From 1998 to 2001 the Hangzhou Institute of Cultural Relics and Archaeology (杭州市文物考古所) excavated the Laohudong (Tiger Cave) Kiln. The results have rewritten Chinese ceramic history and solved mysteries that have haunted the field for literally hundreds of years. Excavated shards fall within the historical range of the Southern Song (1127-1279) to the Yuan dynasty (1271-1368). The Southern Song celadon sherds show clearly that the Tiger cave Kiln was the ceramic production site for Southern Song Guan (official) ware. Tiger Cave is a seven hundred meter area located between Phoenix Mountain and Nine Flowers Mountain. The site is not more than a hundred meters from the north wall area of the Southern Song Imperial City area. Likewise it is two and a half miles from another Song production area known as the Jiaotanxia Kiln (郊坛下窑).

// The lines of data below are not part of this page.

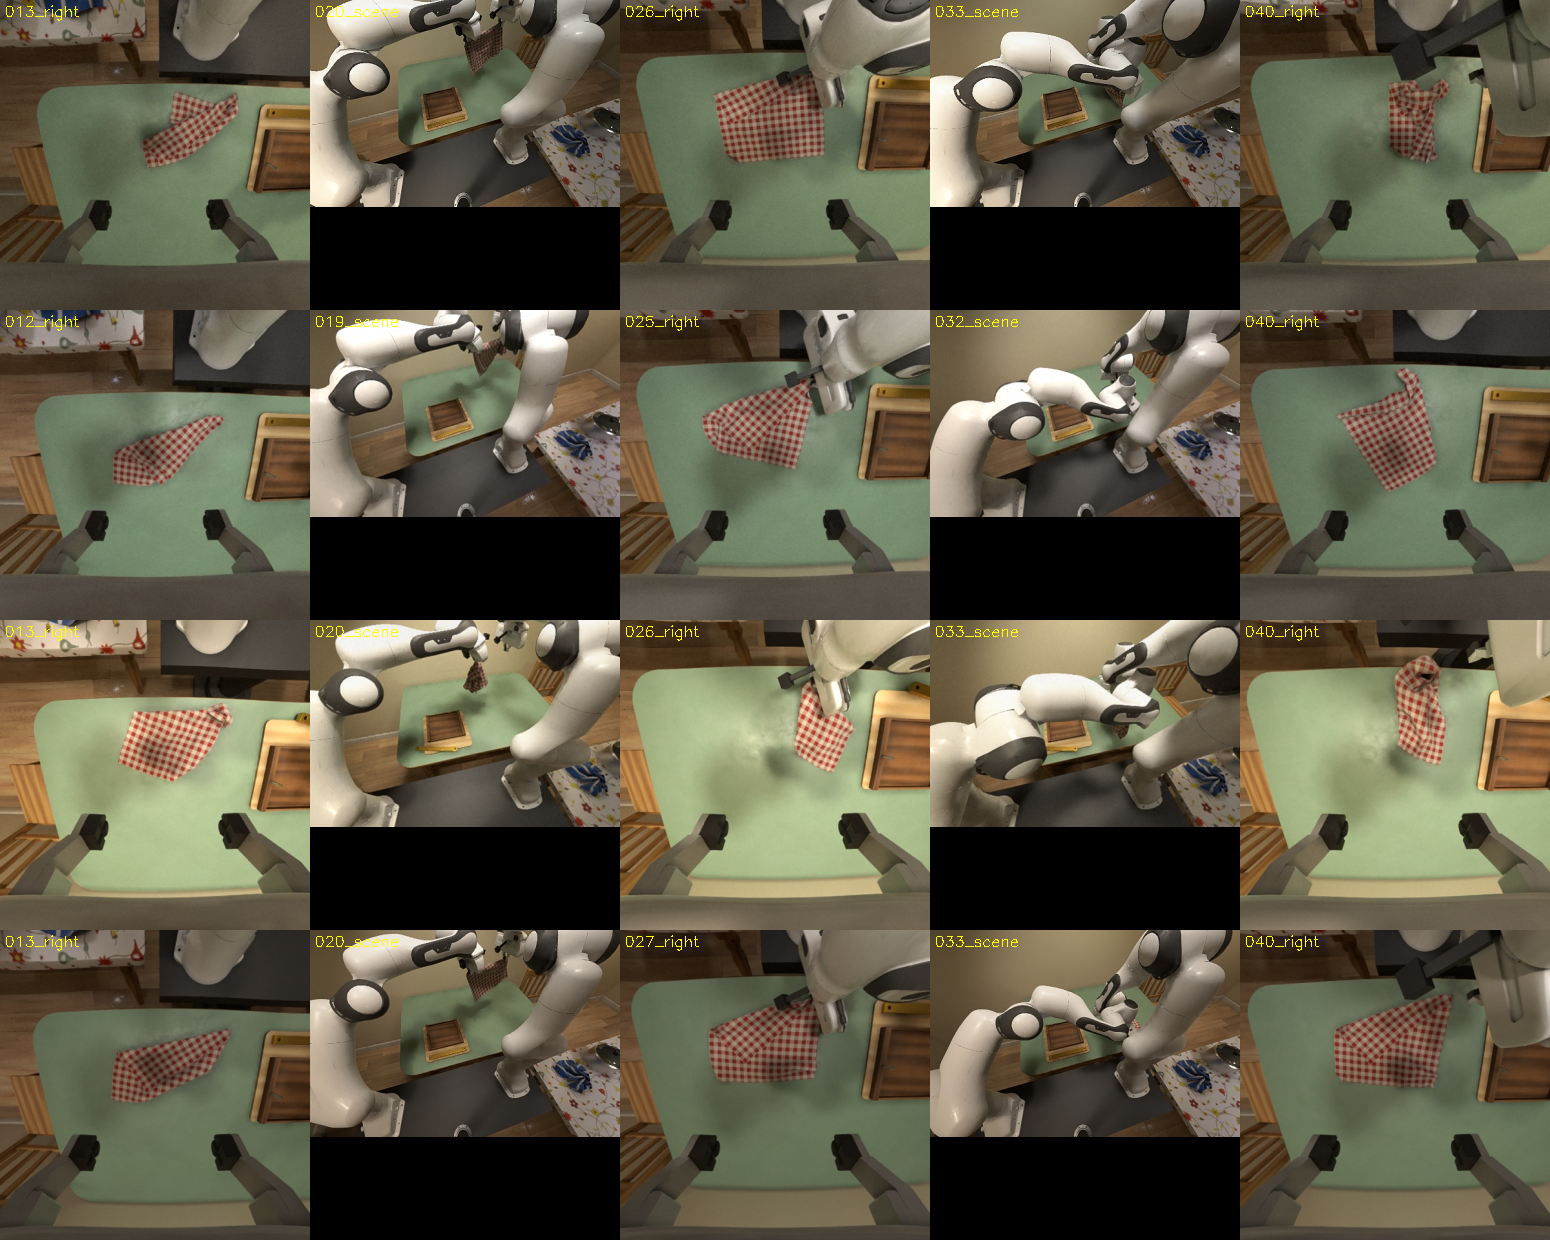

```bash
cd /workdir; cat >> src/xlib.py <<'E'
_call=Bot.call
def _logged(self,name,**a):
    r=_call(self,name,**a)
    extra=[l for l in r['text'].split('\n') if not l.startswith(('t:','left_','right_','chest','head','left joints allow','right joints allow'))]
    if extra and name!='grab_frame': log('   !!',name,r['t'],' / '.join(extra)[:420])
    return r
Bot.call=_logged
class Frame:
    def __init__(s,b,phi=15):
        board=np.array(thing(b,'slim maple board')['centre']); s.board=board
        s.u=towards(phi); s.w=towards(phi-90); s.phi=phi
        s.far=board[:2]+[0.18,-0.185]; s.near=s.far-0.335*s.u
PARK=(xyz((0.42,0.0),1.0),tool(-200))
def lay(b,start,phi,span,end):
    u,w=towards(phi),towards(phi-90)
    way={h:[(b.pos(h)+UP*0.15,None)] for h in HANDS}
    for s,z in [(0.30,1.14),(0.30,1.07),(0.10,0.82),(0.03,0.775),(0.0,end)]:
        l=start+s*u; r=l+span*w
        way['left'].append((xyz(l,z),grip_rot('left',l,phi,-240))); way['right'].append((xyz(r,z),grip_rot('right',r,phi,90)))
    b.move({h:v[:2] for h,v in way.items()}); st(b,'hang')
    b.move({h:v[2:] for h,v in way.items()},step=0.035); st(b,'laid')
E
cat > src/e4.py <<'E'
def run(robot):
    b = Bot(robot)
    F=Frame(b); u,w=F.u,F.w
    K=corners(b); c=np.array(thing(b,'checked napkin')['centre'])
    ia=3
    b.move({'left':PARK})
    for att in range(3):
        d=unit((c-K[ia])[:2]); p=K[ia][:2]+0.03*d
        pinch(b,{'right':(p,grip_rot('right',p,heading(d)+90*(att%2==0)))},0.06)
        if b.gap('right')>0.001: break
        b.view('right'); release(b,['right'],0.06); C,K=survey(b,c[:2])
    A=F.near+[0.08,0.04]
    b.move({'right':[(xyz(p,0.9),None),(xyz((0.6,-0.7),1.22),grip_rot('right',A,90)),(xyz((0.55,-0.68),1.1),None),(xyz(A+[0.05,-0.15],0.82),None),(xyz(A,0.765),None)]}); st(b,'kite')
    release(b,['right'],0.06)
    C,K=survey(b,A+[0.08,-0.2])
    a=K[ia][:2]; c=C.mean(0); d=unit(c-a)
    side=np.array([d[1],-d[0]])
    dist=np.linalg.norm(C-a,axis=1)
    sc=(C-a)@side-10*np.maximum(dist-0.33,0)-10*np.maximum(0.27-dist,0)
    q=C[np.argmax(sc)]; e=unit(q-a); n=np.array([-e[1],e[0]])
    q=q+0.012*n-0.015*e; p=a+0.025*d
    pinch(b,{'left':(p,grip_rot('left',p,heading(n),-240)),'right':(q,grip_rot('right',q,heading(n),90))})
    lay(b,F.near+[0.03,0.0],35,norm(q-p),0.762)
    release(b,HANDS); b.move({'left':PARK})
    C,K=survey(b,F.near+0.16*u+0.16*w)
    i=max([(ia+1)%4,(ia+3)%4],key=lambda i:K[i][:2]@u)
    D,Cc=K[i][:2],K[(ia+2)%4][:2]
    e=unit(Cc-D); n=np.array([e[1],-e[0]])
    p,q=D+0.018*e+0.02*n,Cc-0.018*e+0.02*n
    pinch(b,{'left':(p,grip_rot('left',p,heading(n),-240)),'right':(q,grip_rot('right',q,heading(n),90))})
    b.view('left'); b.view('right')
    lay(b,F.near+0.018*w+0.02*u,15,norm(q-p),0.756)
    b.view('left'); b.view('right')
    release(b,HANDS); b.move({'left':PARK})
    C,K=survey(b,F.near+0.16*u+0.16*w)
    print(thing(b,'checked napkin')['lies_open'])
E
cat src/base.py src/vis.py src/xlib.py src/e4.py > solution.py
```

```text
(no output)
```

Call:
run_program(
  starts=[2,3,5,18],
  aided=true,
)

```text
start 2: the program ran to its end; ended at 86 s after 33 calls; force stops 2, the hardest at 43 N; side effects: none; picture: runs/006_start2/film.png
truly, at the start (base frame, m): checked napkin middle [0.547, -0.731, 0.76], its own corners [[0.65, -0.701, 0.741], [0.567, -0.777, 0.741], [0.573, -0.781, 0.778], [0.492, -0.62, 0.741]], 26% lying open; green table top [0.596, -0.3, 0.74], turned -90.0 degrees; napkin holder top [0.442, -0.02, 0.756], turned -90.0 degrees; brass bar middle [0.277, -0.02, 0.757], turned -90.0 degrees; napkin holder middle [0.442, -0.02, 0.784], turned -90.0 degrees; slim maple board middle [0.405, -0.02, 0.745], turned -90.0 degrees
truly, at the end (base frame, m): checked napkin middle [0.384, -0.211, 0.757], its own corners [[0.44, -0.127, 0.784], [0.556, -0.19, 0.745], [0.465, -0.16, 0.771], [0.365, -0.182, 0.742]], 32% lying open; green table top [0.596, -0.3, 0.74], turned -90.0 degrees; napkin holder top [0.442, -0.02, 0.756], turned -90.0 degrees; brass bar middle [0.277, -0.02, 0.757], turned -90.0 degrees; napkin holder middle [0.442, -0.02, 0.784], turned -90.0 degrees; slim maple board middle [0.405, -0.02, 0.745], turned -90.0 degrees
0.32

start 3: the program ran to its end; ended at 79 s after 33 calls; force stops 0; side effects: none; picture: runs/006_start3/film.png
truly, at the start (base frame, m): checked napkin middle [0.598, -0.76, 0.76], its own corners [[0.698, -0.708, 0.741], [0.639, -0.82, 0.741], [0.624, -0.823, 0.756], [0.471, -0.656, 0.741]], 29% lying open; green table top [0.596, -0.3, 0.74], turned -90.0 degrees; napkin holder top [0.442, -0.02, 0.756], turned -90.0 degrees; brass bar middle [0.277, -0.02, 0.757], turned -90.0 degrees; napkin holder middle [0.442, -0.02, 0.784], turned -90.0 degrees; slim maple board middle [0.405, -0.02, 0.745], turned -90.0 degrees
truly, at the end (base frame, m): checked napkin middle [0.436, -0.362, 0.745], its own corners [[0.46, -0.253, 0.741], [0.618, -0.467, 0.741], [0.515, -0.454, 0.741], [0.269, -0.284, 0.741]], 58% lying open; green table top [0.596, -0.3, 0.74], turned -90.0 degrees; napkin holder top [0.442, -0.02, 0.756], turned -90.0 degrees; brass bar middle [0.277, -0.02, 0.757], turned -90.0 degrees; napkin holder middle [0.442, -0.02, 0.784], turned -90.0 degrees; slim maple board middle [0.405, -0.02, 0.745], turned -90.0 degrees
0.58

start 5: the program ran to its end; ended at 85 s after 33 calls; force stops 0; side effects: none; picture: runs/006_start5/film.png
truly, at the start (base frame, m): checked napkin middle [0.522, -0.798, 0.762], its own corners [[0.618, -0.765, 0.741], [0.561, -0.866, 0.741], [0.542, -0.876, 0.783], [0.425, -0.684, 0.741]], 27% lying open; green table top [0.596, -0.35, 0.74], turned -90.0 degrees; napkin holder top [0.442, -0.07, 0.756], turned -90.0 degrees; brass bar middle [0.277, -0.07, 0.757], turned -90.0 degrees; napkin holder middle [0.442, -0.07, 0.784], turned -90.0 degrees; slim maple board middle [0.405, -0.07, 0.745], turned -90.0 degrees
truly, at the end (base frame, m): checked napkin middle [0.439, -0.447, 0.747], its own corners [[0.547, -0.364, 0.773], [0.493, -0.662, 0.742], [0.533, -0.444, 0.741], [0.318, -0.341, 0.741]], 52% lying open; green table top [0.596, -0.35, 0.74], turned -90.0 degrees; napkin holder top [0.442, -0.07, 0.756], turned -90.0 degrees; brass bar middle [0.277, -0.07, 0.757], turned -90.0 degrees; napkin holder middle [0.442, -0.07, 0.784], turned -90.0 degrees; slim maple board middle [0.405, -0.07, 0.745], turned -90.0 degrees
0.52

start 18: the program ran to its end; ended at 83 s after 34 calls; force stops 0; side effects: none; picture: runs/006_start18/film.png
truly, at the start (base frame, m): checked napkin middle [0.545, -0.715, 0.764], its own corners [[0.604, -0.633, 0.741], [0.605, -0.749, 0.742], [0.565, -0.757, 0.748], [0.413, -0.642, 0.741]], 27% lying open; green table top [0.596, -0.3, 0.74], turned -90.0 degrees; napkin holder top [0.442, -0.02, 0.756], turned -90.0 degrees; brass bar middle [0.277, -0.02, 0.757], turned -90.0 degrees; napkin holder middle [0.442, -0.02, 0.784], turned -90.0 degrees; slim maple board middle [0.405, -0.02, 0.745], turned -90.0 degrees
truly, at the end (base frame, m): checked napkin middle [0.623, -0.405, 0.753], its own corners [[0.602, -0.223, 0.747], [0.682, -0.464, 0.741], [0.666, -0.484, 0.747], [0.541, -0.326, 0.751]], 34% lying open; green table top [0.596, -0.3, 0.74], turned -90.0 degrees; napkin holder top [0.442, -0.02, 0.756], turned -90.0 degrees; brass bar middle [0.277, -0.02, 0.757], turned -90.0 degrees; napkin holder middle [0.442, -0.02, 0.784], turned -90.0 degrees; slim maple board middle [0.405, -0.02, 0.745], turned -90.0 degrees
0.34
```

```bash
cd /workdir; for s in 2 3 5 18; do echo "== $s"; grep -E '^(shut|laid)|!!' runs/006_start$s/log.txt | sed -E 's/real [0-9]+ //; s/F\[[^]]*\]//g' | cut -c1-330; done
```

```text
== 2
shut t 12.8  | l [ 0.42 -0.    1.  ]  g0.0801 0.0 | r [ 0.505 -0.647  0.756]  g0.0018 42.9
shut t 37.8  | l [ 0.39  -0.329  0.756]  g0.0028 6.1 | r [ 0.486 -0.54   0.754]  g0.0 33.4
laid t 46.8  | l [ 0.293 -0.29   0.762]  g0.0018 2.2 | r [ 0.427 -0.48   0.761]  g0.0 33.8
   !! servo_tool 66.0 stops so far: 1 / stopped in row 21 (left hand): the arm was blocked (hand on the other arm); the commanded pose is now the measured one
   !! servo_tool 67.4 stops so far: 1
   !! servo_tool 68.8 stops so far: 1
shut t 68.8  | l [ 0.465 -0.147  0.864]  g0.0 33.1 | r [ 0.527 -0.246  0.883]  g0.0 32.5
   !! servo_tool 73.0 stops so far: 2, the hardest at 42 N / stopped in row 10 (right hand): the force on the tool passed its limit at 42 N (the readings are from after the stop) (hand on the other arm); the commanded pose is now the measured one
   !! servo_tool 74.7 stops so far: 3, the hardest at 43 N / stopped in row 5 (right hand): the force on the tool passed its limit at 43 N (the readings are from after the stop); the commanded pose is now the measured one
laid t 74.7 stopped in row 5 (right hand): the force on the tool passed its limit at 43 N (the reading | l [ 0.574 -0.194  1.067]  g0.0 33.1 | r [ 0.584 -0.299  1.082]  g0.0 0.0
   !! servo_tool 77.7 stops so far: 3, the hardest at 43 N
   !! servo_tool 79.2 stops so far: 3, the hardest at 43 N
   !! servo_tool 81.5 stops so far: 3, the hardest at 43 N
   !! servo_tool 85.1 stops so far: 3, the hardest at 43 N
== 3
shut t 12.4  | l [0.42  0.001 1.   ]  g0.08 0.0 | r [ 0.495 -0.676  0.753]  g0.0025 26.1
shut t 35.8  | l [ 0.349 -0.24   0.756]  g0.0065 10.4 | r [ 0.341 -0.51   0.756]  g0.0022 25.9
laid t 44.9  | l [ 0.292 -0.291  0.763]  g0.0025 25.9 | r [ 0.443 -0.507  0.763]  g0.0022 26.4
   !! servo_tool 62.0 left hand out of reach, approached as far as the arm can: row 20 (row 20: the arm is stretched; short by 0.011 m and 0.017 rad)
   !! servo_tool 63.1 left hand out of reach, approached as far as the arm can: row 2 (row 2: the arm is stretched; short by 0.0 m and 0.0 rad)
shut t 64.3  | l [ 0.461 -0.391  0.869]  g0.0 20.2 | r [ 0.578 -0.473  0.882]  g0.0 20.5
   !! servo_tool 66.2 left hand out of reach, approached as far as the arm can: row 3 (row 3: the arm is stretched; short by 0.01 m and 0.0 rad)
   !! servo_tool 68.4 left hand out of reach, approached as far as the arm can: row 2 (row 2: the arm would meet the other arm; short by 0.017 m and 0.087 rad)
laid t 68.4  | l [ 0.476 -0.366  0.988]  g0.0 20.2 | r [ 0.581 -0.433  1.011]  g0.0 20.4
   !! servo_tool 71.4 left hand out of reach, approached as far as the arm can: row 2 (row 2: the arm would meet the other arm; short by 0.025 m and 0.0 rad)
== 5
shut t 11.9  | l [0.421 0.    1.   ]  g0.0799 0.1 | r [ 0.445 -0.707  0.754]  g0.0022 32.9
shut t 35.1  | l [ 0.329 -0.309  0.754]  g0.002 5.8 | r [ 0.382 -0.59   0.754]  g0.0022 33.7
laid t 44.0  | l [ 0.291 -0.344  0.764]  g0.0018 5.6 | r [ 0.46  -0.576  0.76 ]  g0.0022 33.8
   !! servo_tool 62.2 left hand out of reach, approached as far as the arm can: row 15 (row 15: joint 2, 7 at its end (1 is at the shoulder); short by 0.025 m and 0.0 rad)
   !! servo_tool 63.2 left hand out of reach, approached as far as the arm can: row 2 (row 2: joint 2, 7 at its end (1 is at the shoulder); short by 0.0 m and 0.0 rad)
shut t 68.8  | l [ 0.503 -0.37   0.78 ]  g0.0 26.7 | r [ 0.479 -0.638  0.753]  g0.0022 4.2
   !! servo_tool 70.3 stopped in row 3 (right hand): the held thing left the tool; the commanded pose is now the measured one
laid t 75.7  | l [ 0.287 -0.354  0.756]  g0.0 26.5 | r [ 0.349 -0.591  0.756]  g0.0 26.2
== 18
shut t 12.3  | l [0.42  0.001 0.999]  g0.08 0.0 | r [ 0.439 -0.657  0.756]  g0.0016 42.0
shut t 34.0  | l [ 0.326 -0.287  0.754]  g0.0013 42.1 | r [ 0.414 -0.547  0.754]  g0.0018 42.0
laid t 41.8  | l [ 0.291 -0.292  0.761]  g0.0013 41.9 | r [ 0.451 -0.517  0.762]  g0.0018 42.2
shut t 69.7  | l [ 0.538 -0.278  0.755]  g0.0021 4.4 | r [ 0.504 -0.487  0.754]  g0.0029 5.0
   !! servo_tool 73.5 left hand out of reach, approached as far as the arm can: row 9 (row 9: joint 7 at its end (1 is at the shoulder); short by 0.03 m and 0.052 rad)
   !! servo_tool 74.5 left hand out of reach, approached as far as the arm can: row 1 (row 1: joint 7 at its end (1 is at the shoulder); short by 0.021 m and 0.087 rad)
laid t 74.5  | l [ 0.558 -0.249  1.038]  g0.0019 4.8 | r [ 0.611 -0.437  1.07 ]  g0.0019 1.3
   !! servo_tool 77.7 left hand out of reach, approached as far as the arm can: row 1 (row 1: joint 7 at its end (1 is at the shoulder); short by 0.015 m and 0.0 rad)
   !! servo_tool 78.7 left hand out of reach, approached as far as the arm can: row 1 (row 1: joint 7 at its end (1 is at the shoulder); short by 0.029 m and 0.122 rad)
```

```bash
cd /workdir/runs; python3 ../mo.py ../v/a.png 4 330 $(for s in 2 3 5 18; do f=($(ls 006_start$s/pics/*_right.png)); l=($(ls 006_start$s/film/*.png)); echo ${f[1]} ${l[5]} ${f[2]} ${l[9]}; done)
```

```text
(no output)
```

The discovery of the Kiln site took place on September 20, 1996 after an extensive archeological search of the area. Southern Song shards display shapes that correspond to ritual vessels such as celadon vases and incense burners. Clearly the original objects were intended for palace use. The shards are primarily of a powder blue color. Next in number are those of a honey tint. The celadon shards display a rich thick glaze with prominent crackle and crazing. Clearly the kiln site is the long lost Official Ceramic Ware site referred to in historical texts as the Xiuneisi Official Ware Kiln (修内司窑). The Mongol Period strata of the archaeological site perhaps solves another long standing ceramic history mystery i.e. that of Ge ware. After the fall of the Southern Song court and the unification of the Chinese nation under Mongol rule the Tiger Kiln maintained production. A portion of the ceramic production of this period continued to be celadon ware in the official (guan) ware style. This conforms to period historical references.

==Southern Song guan wares==

The Percival David Foundation has in its collection, now in the British Museum on loan, a number of pieces that some scholars believe were made at the Xiuneisi (Department of Palace Supply) kiln; a kiln which has now been identified as the Laohudong (Tiger Cave) kiln.